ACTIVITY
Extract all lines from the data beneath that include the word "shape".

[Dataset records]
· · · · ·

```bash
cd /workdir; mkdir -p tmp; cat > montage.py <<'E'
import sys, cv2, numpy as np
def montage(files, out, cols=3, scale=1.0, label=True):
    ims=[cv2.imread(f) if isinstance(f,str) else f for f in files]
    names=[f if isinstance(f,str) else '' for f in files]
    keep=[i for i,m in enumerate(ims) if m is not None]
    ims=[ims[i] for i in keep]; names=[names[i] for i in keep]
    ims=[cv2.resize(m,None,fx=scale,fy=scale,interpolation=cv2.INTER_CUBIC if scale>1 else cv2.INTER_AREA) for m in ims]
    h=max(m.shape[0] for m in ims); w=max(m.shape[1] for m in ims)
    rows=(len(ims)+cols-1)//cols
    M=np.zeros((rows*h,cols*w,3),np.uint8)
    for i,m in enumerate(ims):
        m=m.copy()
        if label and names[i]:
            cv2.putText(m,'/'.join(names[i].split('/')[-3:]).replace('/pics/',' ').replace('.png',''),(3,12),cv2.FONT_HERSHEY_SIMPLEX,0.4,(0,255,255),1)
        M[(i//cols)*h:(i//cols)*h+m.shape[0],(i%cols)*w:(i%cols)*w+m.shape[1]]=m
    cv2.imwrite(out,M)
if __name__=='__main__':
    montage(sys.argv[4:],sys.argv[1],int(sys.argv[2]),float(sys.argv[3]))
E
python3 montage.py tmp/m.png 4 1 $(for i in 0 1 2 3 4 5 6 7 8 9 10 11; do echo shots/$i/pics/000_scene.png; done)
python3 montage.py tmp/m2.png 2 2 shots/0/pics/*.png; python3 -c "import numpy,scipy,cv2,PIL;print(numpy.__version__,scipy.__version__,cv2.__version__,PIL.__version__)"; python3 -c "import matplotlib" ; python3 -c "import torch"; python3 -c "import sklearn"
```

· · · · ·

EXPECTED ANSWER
    h=max(m.shape[0] for m in ims); w=max(m.shape[1] for m in ims)
        M[(i//cols)*h:(i//cols)*h+m.shape[0],(i%cols)*w:(i%cols)*w+m.shape[1]]=m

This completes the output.